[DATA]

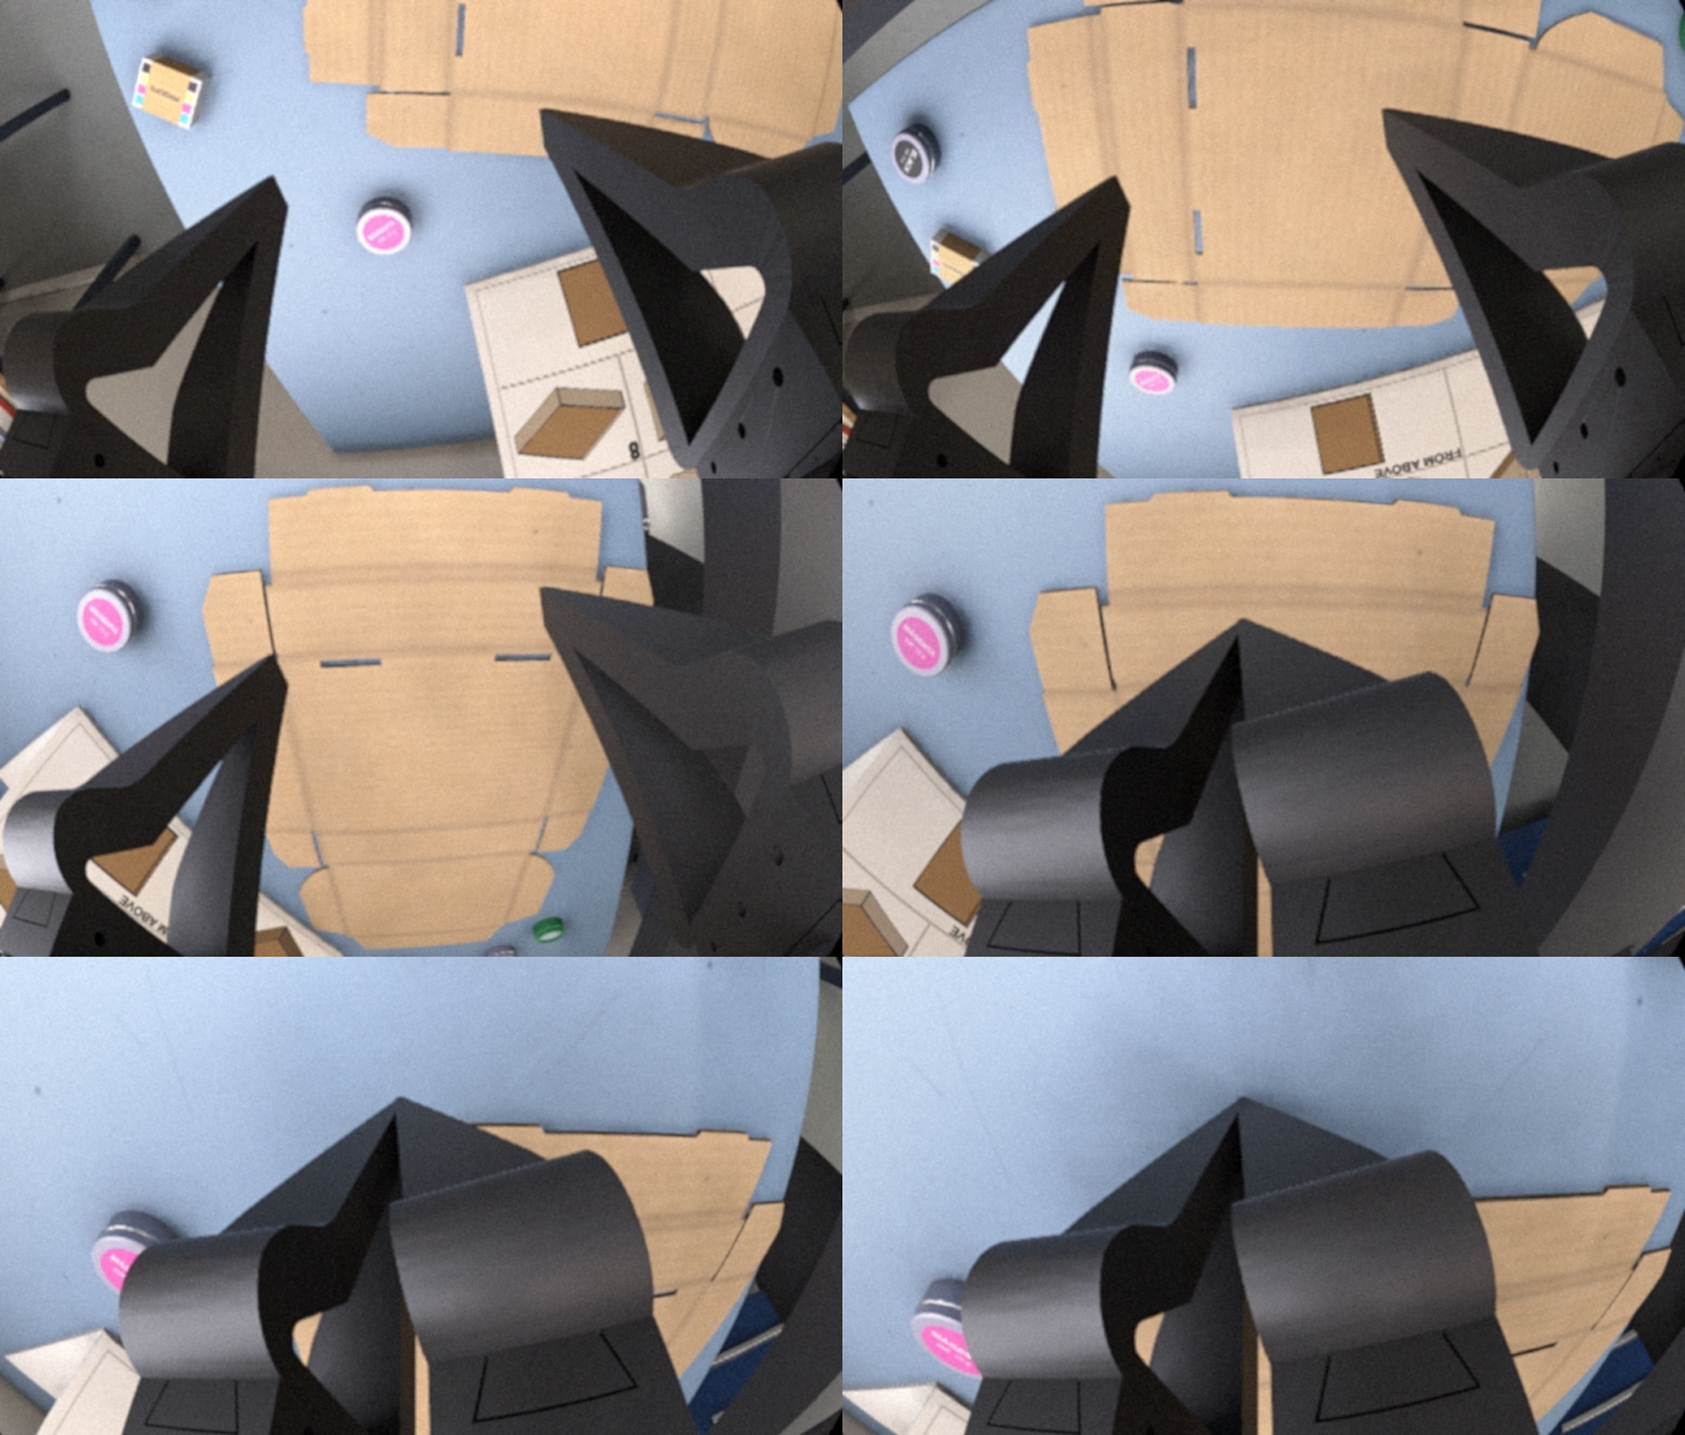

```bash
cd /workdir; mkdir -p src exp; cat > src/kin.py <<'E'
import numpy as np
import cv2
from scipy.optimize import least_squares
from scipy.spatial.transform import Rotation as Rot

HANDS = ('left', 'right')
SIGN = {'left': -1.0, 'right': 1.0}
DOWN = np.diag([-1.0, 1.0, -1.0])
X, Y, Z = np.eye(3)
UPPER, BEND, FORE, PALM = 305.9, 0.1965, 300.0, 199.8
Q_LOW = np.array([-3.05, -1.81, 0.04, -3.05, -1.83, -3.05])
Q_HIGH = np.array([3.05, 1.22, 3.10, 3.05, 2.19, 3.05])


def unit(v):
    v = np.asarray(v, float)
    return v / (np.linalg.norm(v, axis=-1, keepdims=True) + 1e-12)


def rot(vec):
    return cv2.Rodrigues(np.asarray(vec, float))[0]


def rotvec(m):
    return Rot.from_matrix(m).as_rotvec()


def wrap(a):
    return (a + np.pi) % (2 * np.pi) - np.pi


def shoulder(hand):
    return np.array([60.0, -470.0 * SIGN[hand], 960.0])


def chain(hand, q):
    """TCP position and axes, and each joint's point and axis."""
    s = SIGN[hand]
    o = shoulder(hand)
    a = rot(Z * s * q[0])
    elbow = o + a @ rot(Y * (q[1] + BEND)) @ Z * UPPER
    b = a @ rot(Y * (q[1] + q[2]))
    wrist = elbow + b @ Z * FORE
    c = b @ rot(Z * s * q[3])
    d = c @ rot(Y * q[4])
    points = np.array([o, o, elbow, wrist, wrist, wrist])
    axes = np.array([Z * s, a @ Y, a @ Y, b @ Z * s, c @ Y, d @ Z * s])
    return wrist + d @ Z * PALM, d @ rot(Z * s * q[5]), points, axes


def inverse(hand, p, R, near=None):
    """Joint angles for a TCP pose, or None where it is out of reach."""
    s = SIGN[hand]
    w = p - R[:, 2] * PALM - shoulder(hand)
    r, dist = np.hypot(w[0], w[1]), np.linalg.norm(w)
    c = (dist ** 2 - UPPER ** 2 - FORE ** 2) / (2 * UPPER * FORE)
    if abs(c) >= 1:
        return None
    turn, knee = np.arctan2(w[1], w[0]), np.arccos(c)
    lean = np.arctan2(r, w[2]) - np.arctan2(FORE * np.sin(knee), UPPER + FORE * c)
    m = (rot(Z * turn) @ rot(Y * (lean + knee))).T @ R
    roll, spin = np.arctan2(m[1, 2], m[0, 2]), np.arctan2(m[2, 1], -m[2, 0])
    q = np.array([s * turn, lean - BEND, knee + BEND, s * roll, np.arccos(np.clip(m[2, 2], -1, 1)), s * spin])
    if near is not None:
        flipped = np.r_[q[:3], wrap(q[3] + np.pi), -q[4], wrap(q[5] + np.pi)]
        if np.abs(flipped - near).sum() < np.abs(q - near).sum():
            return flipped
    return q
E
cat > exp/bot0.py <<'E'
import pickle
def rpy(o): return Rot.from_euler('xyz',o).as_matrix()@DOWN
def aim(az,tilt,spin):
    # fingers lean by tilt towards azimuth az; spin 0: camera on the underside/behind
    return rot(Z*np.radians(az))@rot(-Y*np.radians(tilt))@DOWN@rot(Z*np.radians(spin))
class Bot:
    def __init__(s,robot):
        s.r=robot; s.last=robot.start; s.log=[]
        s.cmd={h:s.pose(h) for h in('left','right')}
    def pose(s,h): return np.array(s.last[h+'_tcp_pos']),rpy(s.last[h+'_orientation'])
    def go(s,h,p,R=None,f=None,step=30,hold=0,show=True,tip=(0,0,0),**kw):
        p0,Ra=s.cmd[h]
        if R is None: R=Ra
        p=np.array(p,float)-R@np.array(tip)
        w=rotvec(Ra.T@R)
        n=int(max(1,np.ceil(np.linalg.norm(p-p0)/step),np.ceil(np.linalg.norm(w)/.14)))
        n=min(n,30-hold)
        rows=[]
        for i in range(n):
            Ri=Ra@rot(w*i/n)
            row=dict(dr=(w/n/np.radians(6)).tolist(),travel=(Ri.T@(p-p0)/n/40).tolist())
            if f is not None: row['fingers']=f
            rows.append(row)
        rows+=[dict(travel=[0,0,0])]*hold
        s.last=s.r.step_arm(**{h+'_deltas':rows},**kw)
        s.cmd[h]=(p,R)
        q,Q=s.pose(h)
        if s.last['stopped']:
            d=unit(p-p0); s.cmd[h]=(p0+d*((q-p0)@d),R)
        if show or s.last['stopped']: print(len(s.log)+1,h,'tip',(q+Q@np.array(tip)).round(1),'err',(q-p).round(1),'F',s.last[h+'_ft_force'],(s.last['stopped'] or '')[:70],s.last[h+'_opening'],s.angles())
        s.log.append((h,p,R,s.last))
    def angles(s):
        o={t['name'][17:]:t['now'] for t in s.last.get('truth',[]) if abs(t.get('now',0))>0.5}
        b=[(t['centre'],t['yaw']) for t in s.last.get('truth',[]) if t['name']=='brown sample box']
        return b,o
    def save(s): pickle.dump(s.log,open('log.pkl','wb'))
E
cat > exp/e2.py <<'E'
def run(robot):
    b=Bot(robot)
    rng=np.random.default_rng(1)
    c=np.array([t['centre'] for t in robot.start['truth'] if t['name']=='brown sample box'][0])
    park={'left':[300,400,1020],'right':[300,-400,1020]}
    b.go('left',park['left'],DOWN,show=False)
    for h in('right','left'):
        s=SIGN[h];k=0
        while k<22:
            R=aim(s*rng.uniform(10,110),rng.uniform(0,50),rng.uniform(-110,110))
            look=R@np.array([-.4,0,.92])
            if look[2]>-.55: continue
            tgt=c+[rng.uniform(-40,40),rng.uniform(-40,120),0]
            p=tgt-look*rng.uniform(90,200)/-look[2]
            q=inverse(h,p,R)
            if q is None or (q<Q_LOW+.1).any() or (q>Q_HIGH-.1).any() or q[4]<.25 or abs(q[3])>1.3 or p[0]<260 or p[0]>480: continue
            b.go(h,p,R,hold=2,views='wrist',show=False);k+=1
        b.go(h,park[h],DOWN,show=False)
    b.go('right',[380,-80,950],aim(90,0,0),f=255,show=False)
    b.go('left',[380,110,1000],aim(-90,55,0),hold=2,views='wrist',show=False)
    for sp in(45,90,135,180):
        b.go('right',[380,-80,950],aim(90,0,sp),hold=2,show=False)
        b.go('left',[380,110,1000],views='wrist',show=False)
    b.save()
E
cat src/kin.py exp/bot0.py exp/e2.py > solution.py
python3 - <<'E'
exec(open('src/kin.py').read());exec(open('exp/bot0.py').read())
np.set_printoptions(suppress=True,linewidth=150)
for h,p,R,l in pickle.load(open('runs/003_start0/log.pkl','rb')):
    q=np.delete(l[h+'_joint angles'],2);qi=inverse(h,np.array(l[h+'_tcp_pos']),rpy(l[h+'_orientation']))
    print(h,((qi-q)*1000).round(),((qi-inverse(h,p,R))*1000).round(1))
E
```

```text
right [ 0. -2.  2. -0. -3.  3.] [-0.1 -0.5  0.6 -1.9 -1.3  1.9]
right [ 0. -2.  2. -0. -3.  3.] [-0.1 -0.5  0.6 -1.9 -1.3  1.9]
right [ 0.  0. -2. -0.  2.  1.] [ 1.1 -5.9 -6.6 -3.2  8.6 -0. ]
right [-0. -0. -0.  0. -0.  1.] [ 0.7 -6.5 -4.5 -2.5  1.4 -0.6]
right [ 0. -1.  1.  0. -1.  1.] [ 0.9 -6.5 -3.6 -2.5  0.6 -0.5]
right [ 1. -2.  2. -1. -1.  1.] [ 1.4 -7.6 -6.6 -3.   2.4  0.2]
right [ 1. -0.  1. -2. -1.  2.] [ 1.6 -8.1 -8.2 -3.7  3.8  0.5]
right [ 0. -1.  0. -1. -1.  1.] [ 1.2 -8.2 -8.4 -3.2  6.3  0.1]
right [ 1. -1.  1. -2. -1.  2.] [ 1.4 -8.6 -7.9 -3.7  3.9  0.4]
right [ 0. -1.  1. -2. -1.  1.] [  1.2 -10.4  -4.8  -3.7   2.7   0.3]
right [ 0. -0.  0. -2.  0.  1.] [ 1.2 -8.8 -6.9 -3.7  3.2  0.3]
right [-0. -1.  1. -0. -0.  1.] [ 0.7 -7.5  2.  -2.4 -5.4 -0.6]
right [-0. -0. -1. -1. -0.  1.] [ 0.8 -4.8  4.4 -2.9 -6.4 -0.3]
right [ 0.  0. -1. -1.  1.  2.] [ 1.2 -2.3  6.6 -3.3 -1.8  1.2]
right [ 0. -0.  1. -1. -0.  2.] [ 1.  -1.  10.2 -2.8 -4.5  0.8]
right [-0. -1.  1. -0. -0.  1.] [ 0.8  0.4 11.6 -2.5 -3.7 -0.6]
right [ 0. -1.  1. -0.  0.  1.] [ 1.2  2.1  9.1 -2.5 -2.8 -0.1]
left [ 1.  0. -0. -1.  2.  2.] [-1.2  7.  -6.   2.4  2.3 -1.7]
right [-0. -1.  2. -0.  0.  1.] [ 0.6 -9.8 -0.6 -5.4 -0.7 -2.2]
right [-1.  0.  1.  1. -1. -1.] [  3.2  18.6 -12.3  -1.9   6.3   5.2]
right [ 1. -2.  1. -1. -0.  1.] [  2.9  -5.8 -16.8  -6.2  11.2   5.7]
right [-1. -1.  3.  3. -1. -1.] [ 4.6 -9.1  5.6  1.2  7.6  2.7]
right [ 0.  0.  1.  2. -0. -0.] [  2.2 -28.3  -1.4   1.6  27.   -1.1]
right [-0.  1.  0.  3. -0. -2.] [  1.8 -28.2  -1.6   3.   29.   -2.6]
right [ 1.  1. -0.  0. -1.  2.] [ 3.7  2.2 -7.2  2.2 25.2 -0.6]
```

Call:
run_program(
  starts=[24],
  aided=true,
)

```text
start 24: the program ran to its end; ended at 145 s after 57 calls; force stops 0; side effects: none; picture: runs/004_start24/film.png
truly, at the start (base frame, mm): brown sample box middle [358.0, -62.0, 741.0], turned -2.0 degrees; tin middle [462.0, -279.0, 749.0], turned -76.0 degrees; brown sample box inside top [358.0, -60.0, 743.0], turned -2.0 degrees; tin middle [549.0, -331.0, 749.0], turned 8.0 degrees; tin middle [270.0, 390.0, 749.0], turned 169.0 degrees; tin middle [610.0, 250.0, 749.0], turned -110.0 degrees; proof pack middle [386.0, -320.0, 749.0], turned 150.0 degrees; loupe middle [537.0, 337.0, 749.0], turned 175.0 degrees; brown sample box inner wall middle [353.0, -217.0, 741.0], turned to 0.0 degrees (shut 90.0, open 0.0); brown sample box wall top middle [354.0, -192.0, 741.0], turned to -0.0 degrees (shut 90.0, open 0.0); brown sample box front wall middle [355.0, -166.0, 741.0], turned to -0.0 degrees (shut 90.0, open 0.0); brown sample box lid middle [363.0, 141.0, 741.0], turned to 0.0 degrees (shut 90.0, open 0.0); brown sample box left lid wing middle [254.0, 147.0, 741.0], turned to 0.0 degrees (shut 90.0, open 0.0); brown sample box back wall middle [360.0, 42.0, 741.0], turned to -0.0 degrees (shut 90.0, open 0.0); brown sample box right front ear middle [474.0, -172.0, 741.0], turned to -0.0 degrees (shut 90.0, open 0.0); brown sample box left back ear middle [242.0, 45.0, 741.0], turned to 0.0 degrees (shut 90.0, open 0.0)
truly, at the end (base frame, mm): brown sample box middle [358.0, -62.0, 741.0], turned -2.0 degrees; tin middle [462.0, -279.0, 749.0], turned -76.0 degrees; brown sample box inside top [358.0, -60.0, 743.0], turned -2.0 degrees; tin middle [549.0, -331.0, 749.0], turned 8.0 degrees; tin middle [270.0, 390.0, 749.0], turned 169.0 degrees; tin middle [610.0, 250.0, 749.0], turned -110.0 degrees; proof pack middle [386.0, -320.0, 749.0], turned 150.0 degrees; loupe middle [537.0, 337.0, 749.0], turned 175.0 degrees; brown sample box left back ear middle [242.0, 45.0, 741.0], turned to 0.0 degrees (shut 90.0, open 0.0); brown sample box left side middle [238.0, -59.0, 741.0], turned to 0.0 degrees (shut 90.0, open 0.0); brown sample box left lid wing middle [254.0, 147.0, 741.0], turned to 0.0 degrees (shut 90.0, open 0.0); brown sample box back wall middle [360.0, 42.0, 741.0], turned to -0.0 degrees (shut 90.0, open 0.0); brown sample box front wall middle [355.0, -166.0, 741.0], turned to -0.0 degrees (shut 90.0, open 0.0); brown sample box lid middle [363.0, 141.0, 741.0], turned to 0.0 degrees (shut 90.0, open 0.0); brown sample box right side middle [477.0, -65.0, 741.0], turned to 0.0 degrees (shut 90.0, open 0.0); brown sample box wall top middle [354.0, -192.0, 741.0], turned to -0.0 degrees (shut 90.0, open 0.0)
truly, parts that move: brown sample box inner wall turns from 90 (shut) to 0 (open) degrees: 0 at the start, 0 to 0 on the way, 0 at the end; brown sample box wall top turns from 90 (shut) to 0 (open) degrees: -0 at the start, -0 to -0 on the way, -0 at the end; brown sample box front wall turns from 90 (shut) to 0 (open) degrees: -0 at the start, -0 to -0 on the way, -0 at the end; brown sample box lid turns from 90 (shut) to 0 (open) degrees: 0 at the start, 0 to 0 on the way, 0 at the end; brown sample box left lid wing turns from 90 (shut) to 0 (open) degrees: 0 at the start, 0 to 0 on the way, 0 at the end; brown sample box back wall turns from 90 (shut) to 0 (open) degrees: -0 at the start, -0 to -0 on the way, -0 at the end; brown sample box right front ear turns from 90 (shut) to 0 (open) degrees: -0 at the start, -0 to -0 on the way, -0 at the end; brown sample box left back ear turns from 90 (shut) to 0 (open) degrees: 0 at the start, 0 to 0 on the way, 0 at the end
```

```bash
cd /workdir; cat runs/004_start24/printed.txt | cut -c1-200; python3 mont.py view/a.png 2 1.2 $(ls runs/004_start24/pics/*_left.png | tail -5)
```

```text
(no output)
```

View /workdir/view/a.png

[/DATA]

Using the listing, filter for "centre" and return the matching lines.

        b=[(t['centre'],t['yaw']) for t in s.last.get('truth',[]) if t['name']=='brown sample box']
    c=np.array([t['centre'] for t in robot.start['truth'] if t['name']=='brown sample box'][0])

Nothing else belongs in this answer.